In python ,the interpreter is smart enough to do 'garbage collection'. That is the memory which is unused is collected by the interpreter and is not gone wasted. The process of garbage collection is done by using a method called ref counting. Understand ref counting as :
Consider a=[1,2,3]
'a' points to a particular block of memory. At the end of the block of memory ,there would be a count that indicates the number of variables that point to the same block of memory. So now the count would be 1.
Now if we do,
b=a......means that now b points to same block of memory. Therefore the count becomes 2.
Now consider doing
b=0.
The count in the block of memory where b was pointing earlier reduces by 1. , hence count is now 1.
Do
'a=0'
and the count in that block becomes 0.Now the python interpreter can allot the chunk of memory to some other variable as it may feel. The significant thing that you need to understand is the fact that the memory is not gone wasted as in C .

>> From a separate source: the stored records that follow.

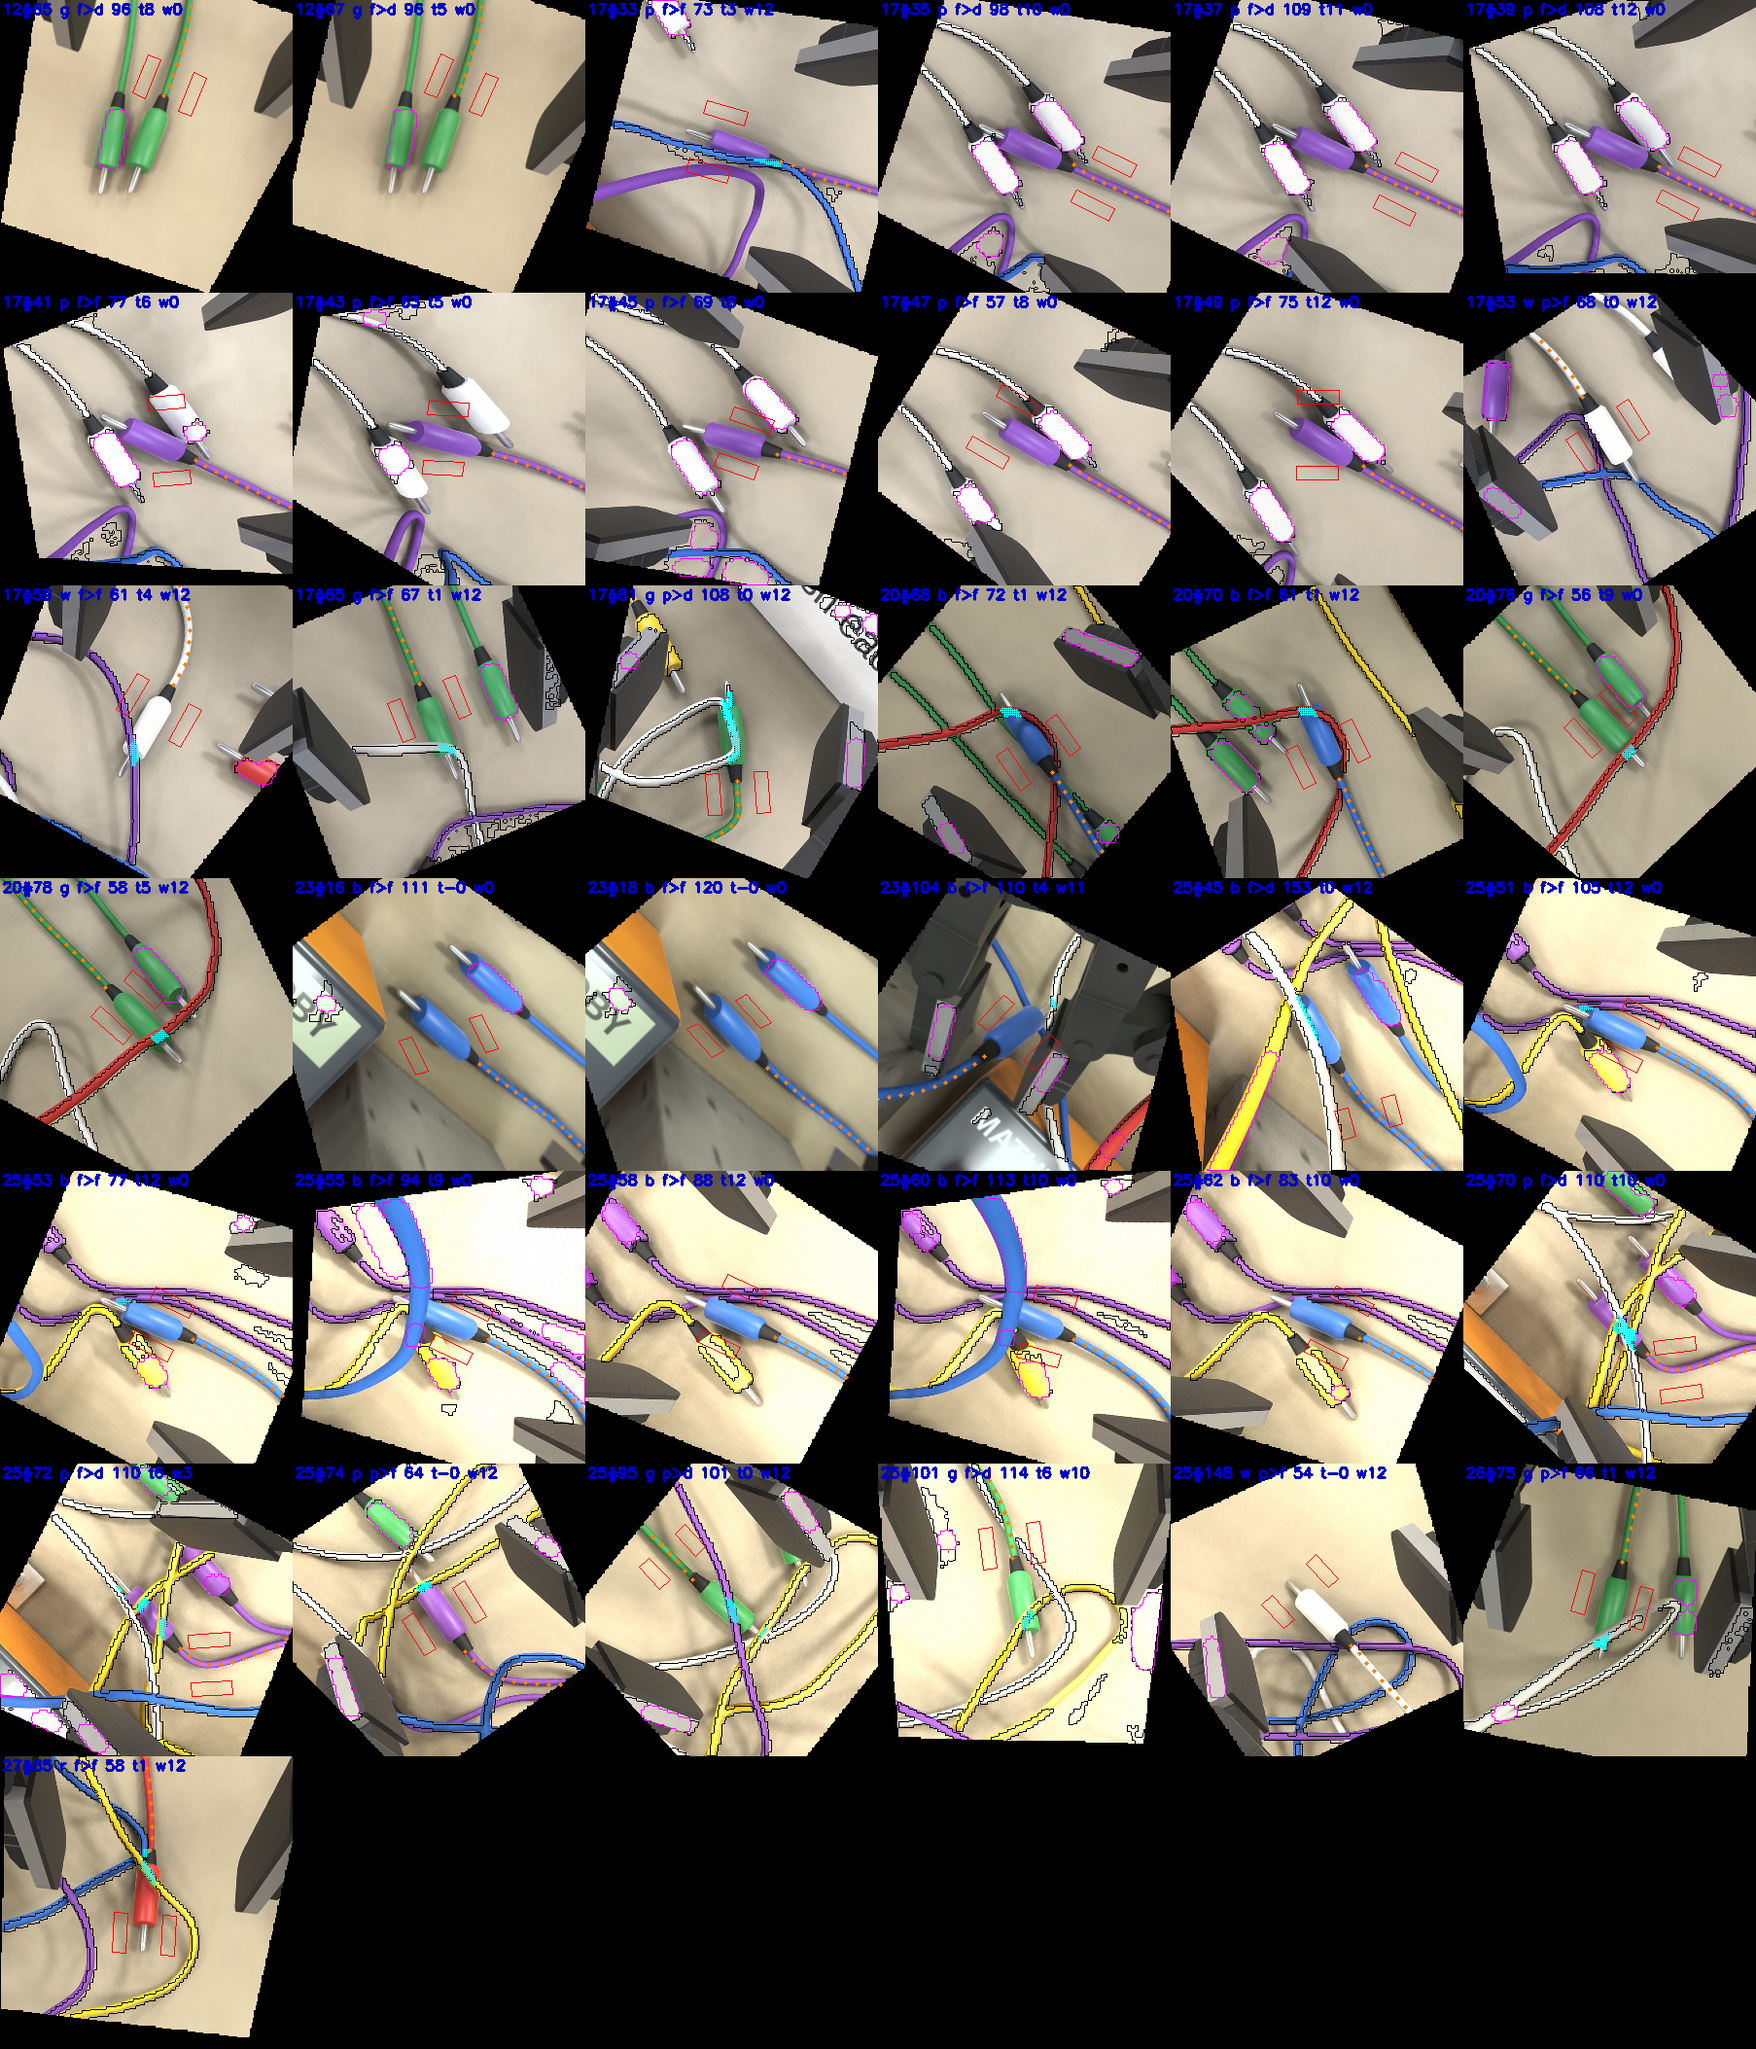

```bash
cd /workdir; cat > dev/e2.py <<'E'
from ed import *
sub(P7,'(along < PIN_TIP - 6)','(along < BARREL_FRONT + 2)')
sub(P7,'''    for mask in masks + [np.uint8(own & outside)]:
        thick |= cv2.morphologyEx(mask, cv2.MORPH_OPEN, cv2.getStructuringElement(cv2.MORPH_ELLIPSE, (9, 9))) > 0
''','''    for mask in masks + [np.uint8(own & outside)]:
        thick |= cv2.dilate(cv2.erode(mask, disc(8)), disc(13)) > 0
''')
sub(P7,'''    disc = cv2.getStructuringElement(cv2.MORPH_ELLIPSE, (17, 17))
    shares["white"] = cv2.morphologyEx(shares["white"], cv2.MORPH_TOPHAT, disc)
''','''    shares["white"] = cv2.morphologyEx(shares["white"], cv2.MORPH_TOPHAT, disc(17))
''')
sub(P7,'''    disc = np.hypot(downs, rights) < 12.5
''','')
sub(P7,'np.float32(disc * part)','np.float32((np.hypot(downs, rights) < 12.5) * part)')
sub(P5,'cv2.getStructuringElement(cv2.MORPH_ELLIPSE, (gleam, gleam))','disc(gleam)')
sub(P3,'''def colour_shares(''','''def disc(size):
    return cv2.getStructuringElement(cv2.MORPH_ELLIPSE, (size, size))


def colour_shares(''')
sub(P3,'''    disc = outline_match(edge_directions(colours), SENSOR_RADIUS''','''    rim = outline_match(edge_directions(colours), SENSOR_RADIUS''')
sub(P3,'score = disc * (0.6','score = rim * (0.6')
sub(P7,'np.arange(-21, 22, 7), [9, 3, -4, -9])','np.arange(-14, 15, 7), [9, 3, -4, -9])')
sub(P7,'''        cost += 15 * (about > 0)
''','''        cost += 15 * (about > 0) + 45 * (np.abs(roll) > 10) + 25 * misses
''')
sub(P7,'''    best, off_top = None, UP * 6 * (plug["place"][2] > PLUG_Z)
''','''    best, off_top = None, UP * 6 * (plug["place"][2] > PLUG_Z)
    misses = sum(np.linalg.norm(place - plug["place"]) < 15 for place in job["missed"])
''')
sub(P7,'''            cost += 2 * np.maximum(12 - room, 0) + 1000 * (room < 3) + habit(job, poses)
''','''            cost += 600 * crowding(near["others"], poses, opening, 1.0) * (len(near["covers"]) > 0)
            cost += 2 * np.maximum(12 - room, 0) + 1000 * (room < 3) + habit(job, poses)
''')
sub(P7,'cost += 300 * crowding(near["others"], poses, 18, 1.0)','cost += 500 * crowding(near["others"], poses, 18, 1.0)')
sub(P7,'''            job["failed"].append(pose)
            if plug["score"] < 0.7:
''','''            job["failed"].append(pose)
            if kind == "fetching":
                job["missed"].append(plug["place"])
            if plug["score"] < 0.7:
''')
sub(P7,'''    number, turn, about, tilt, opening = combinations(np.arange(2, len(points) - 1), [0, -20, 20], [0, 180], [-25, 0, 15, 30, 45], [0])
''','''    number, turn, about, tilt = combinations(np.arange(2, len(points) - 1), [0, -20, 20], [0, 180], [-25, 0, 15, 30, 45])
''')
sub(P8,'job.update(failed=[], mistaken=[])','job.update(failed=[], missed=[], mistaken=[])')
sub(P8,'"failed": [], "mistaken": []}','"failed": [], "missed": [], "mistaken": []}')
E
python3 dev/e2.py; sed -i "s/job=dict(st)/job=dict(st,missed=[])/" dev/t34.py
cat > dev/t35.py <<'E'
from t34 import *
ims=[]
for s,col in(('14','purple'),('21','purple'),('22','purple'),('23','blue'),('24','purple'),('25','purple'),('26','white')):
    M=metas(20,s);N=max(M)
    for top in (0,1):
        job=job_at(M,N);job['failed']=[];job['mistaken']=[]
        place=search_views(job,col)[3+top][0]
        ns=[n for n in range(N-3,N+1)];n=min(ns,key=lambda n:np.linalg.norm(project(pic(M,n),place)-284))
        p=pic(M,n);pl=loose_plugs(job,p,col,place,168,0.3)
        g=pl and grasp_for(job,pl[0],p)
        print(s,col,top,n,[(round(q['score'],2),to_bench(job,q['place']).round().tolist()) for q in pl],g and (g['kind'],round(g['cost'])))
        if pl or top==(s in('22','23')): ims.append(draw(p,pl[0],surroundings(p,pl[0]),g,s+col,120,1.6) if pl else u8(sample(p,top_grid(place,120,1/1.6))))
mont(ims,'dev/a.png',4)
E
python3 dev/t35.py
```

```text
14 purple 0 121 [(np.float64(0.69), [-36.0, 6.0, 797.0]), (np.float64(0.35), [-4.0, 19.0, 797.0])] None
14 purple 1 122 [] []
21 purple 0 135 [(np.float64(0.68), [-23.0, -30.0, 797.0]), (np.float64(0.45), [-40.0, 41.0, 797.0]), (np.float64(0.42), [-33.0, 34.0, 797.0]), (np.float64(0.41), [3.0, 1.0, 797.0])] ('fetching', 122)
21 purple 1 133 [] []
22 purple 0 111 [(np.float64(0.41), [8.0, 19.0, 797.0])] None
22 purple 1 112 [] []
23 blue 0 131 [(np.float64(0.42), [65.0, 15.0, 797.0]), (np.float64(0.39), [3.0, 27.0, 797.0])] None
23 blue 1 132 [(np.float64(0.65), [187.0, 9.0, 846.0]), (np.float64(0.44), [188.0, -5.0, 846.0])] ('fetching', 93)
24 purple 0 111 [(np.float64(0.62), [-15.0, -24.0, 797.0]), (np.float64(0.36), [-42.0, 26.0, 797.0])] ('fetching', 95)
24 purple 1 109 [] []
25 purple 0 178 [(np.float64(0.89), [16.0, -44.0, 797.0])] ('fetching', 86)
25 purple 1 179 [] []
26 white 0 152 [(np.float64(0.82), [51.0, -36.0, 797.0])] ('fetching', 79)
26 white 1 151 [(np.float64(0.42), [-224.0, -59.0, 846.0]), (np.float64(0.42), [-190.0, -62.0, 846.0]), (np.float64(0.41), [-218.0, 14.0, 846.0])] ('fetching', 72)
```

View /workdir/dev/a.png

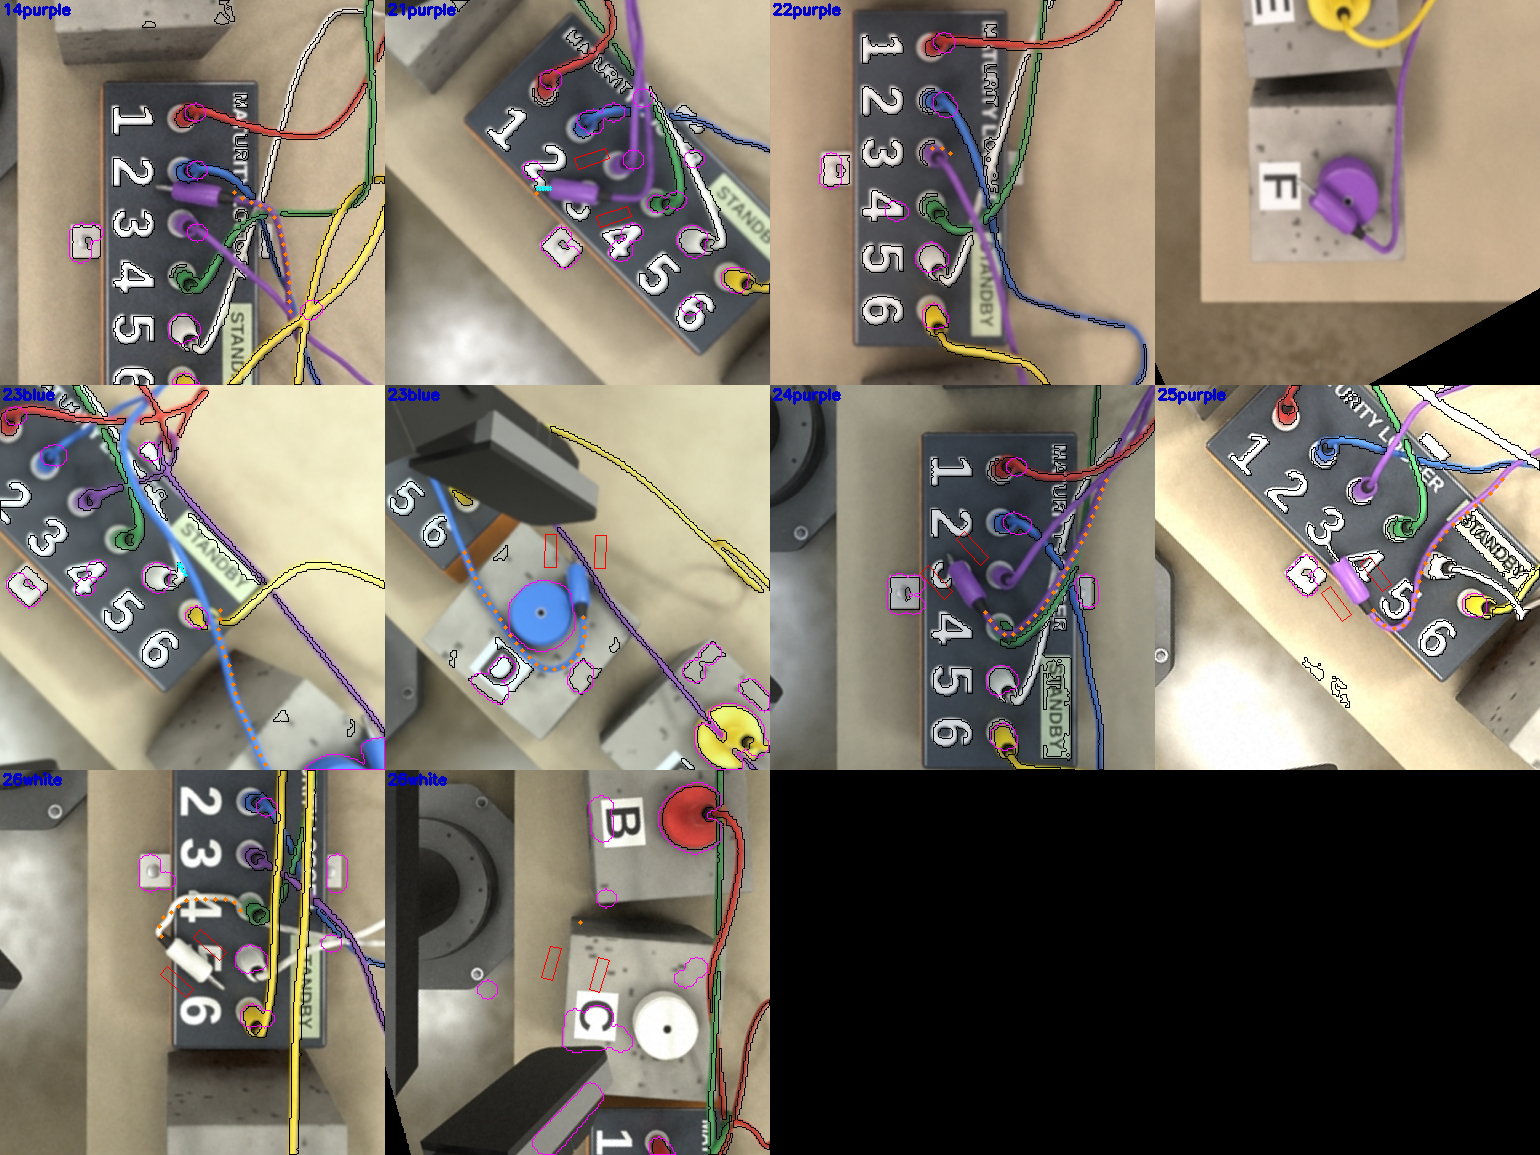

Garbage collection keeps track of the variables that point to a block of memory and collects the unused memory accordingly. There is never a shortage of memory space. But there are obvious disadvantages with the process of garbage collection.
One drawback , as you would except would be the matter of speed which would decrease.
But the more significant drawback would be the non-deterministic behavior of the interpreter.
Consider the two statements.
.i=0
.j=0
You would expect the statement j=0 to be executed immediately after the statement i=0 has been executed. But as a result of this process of garbage collection ,this is not a guarantee. There might be a certain time delay in executing the second statement if the interpreter feels like doing some 'garbage collection' after the first statement has been executed . This results in the delay.
Therefore its clear that its not best to use python over languages like C when it comes to real time systems.